Etta Smith (later Lemon) joined other women in the Croydon branch of the Fur, Fin and Feather Folk, which met over afternoon tea at the home of Eliza Phillips. At the same time, in Manchester, Emily Williamson was hosting meetings of the Society for the Protection of Birds. Both groups were founded in 1889, at a time when the British Ornithological Union barred women from membership. The two groups combined after a meeting held at the RSPCA's headquarters, to form the Society for the Protection of Birds (it gained its Royal Charter in 1904), and drew up a constitution under which members agreed to "refrain from wearing the feathers of any bird not killed for the purposes of food, the ostrich excepted" (since ostrich plumes were obtained without killing the bird).
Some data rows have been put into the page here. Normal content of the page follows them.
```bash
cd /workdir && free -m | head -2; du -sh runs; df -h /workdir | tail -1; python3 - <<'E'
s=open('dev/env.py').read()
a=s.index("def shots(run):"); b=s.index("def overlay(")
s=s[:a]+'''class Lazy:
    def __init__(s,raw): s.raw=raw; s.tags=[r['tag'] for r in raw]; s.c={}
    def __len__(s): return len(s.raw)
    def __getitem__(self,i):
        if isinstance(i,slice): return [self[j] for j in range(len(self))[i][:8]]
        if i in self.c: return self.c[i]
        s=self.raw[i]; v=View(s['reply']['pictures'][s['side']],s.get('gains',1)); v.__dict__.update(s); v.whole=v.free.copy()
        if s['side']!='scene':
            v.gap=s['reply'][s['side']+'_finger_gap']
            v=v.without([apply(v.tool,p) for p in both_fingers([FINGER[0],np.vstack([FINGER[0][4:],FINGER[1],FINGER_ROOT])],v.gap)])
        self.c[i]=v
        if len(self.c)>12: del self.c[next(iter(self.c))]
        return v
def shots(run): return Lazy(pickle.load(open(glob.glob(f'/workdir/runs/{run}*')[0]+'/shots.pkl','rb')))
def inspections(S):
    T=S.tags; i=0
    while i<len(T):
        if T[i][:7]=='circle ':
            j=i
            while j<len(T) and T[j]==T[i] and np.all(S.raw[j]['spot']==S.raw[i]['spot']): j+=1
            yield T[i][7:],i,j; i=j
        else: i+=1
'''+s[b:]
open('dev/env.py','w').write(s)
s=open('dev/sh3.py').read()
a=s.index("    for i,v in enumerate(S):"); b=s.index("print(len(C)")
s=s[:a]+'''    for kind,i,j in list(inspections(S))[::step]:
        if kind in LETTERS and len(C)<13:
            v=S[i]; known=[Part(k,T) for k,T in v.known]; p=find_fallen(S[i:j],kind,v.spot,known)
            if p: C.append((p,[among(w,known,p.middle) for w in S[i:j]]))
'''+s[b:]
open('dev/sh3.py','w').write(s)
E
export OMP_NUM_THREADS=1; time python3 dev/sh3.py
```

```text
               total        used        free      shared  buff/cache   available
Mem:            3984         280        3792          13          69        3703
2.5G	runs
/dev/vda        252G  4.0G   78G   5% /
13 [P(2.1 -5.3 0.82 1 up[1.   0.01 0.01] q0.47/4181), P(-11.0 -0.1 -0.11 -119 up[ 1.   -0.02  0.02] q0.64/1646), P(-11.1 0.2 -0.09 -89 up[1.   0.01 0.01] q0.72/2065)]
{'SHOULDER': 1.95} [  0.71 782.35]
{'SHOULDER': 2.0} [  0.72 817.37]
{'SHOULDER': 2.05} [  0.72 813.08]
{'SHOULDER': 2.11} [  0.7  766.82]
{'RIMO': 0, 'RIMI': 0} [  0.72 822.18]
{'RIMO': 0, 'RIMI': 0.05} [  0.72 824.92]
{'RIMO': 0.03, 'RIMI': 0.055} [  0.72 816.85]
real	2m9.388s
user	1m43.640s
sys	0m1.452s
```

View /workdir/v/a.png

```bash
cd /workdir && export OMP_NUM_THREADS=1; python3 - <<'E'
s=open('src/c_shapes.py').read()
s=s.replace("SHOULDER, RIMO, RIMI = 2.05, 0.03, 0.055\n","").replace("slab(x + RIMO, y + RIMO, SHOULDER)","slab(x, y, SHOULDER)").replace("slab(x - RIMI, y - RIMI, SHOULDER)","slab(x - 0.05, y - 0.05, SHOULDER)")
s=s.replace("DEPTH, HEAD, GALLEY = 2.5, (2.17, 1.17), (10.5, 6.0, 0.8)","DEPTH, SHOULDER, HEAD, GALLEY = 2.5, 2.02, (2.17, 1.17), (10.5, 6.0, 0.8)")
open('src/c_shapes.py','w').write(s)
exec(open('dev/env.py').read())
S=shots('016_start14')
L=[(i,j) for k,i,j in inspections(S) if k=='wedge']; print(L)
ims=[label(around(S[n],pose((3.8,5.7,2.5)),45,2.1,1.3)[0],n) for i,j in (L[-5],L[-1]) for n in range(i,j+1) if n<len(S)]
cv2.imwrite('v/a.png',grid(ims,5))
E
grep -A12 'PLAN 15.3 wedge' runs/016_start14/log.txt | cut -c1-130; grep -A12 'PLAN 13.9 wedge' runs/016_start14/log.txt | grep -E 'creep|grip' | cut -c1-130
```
The book describes the ups and downs of the ensuing campaign, drawing comparisons with the fight for women's suffrage (to which Etta Lemon was opposed). During World War I the importation of feathers was banned along with that of other luxury goods. The Plumage Act which had first been presented to Parliament in 1908 was finally passed as the Importation of Plumage (Prohibition) Act in 1921.

Etta Lemon was involved in the SPB from the start, and became Honorary Secretary of what was now the RSPB in 1935, taking on the role from her husband Frank Lemon after his death. She was removed from this post in 1939, at the age of 79, after 50 years of service, being sent a curt note to tell her that her services were no longer required.